In this anthology, Michael Budde and Robert Brimlow have assembled a thought-provoking montage of the church as a countercultural community. Inspired by the editors' dissatisfaction with what they call "minimalist ecclesiology" (p. 7), where Christian commitment has no discernible impact on the witness of the church, this volume offers proposals for how the church can not only retain its distinctive identity in modern culture, but also serve as cultural critic. The common image that loosely ties together these essays, then, is the church as "an alternative community, in the midst of cultures and powers that operate on assumptions and priorities not centered on the Kingdom" (p. 8). Beyond this theme, the editors claim to have provided few parameters for their contributors, and the result of this light editorial yoke is a remarkable diversity in approaches.
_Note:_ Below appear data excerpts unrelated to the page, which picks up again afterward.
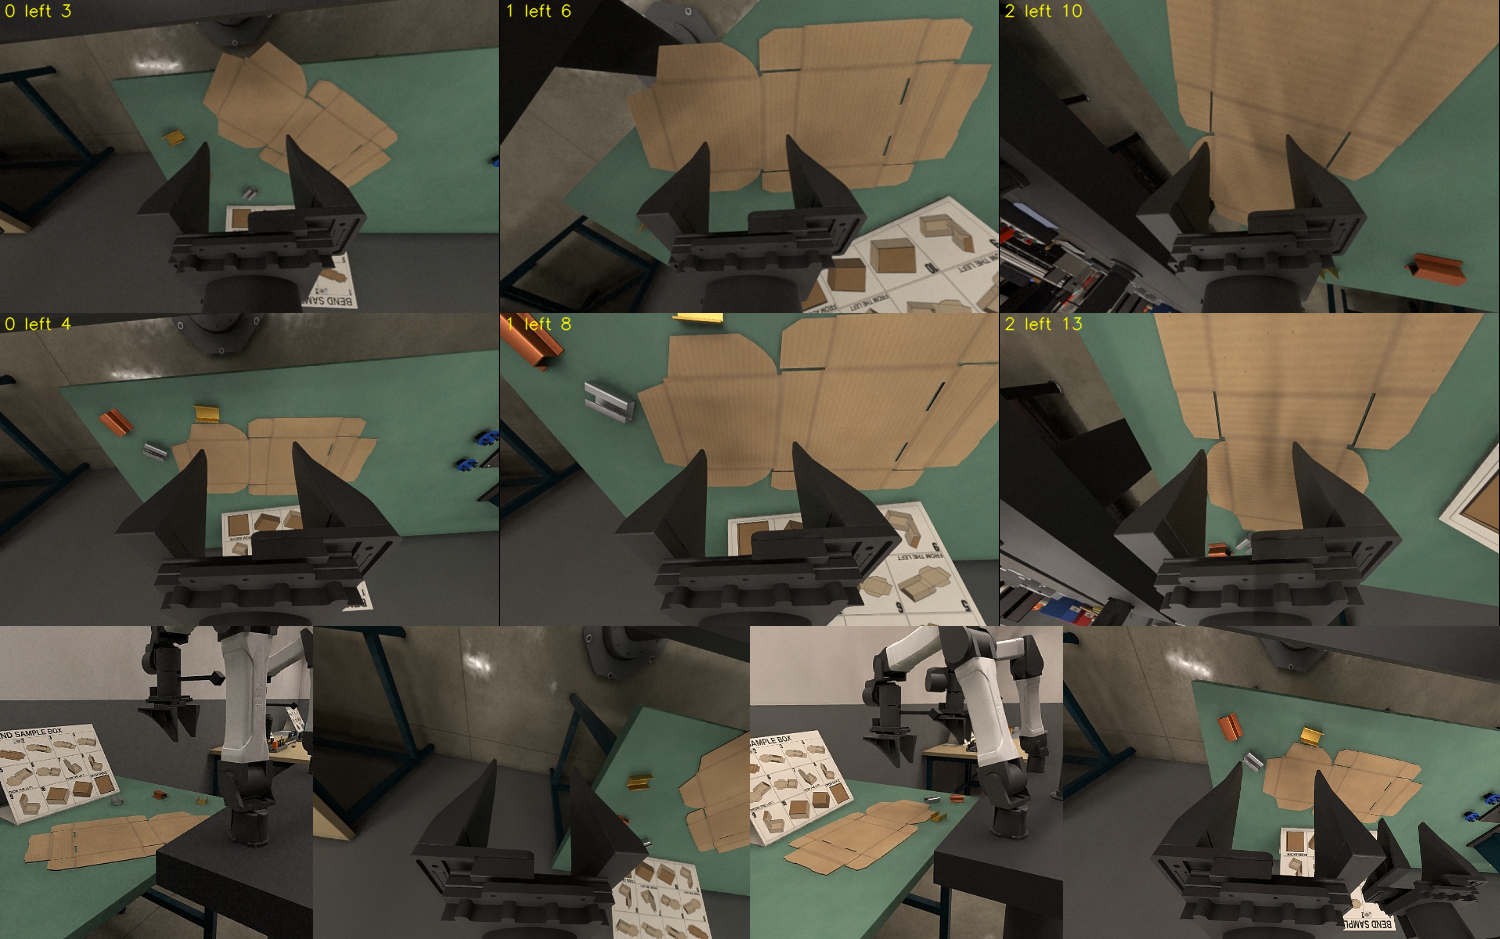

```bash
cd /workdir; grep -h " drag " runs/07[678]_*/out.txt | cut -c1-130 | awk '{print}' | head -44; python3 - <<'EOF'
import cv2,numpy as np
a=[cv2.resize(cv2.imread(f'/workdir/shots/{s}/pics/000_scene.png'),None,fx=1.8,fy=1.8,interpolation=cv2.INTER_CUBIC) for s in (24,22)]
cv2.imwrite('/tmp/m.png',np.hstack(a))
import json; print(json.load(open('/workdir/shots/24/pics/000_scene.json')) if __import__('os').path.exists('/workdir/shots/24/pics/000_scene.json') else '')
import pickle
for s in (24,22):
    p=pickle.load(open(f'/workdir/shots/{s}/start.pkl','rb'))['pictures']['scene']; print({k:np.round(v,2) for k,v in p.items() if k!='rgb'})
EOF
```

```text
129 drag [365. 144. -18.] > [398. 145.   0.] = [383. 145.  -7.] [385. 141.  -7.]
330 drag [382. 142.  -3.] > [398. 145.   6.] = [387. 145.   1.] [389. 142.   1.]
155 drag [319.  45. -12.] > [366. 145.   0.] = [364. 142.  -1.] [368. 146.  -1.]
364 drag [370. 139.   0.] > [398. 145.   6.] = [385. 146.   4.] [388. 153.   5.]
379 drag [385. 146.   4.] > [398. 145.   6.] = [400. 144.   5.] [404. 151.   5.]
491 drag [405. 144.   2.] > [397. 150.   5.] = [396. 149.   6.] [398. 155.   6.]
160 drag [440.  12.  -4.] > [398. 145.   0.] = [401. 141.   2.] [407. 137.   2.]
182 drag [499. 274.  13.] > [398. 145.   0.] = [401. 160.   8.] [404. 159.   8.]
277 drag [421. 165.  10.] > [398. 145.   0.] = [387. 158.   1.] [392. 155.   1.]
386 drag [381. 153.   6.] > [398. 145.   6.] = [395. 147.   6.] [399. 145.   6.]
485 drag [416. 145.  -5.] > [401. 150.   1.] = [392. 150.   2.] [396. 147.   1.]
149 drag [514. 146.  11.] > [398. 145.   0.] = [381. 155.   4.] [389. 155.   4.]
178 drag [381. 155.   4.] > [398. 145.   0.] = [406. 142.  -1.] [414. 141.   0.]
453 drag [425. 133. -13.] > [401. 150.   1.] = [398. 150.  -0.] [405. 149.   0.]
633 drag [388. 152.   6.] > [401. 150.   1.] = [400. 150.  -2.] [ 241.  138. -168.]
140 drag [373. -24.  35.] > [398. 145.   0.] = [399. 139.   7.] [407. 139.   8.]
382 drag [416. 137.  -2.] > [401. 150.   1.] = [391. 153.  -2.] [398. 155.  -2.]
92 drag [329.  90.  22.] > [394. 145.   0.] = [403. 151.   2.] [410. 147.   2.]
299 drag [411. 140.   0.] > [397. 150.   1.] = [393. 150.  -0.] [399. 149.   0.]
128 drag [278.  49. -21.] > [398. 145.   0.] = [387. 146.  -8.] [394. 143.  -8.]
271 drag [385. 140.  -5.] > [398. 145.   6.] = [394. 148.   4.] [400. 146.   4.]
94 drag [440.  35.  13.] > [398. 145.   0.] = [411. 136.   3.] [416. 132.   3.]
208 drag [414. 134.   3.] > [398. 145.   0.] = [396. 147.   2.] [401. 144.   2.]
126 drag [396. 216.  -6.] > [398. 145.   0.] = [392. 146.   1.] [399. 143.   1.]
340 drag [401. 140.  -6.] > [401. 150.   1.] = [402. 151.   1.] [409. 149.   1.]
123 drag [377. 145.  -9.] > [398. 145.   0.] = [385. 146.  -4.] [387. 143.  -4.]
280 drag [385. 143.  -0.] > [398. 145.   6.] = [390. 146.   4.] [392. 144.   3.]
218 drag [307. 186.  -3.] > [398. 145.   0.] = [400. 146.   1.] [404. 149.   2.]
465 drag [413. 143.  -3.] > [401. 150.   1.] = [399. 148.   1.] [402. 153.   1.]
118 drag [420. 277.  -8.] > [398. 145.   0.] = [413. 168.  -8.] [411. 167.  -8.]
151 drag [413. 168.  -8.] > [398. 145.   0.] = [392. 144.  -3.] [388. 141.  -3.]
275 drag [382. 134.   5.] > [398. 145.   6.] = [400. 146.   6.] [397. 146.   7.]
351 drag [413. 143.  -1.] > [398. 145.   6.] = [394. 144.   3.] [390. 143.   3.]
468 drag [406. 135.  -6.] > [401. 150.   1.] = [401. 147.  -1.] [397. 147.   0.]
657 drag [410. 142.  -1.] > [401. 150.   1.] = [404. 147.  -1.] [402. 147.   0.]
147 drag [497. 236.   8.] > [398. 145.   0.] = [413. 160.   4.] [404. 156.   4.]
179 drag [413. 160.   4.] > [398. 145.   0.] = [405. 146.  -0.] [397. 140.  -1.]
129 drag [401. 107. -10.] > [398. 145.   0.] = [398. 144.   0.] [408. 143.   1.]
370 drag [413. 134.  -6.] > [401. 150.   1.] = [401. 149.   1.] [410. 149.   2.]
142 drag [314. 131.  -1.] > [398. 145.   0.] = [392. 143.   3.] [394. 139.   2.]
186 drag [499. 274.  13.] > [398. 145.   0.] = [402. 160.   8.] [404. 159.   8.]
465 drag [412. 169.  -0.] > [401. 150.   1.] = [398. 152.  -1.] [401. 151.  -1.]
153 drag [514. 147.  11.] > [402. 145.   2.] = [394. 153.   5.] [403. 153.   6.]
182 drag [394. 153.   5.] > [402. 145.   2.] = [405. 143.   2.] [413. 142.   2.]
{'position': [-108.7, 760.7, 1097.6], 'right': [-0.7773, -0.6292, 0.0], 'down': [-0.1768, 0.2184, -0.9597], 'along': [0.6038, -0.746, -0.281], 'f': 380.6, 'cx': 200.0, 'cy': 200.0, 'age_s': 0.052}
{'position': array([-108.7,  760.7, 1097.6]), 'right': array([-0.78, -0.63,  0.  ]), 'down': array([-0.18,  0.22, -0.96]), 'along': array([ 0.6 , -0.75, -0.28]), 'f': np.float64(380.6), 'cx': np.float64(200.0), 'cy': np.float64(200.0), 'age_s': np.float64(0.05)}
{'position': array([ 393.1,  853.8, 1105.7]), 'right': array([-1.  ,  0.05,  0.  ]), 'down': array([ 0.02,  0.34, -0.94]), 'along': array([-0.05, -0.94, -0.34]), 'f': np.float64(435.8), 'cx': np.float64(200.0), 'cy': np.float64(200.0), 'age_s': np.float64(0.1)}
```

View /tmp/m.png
The book begins with Rodney Clapp's "Practicing the Politics of Jesus," where he argues (in the spirit of John Howard Yoder) for a radical Christian politics that serves as an alternative to the Constantinian fusion of church and worldly interests. Clapp's essay provides a helpful introduction to the book, because it raises a number of themes associated with radical Christianity that other authors exploit to greater depth. Among the other contributors are two we should expect in a serious book on countercultural Christianity, and the offerings of Stanley Hauerwas and Walter Bruggemann do not disappoint. In particular, Hauerwas's essay, "The Nonviolent Terrorist: In Defense of Christian Fanaticism," is provocative in light of the current national crisis. Hauerwas confidently accepts the terrorist label, for he believes that when the church lives with integrity, it cannot help but terrorize those outside the church. But unlike violent terrorism, which Hauerwas equates with war because (he claims) it derives from the same rationale employed by states to justify war, Christians are called to threaten the world's assumed need for war by witnessing to the alternative life lived in Christian love. To provide this witness creates an "epistemological crisis" (Alasdair MacIntyre's term) for those who do not follow Jesus Christ and forces the world to consider Christians to be the most deviant fanatics. Countercultural Christianity rightly lived, according to Hauerwas, is a terrorist endeavor.
Hauerwas's appearance in a volume on countercultural Christianity should not surprise, but what is fresh about this collection is that descendants of the Anabaptists share pages with Curt Cadorette's essay on Latin American base communities and Roberto Goizueta's description of Hispanic popular religion as loci for countercultural gospel witness. Both of these essays demonstrate that the claim to countercultural Christianity is not the possession of radical Protestantism alone, but also the mission of many Catholic liberation theologies. The inclusion of Protestant and Catholic viewpoints, along with contributions from fields like archaeology, history, social theory, and philosophy, make this a well-rounded collection.
Budde and Brimlow also offer essays of their own to the anthology, though their contributions are not as tightly argued as some of the rest. In addition, although they insist that the collection is meant to "challenge the sterile frameworks of `church versus sect,' and the stagnant polemics about whether Christians should be for or against the 'world' or `culture"' (p. 5), their introduction seems more content to peddle in this overworked dualism than inspire the reader to venture into the essays contained therein. Fortunately, though, the easy rein that Budde and Brimlow exercised in organizing these essays permits most of the other contributors to rise above that tired and often contrived antagonism to suggest real vision for a church simultaneously in but not of the world. As a result, this book provides a helpful multifaceted introduction to radical Christian ecclesiology, suitable for clergy, students, and anyone interested in how the church might serve as a countercultural community with integrity and faithfulness.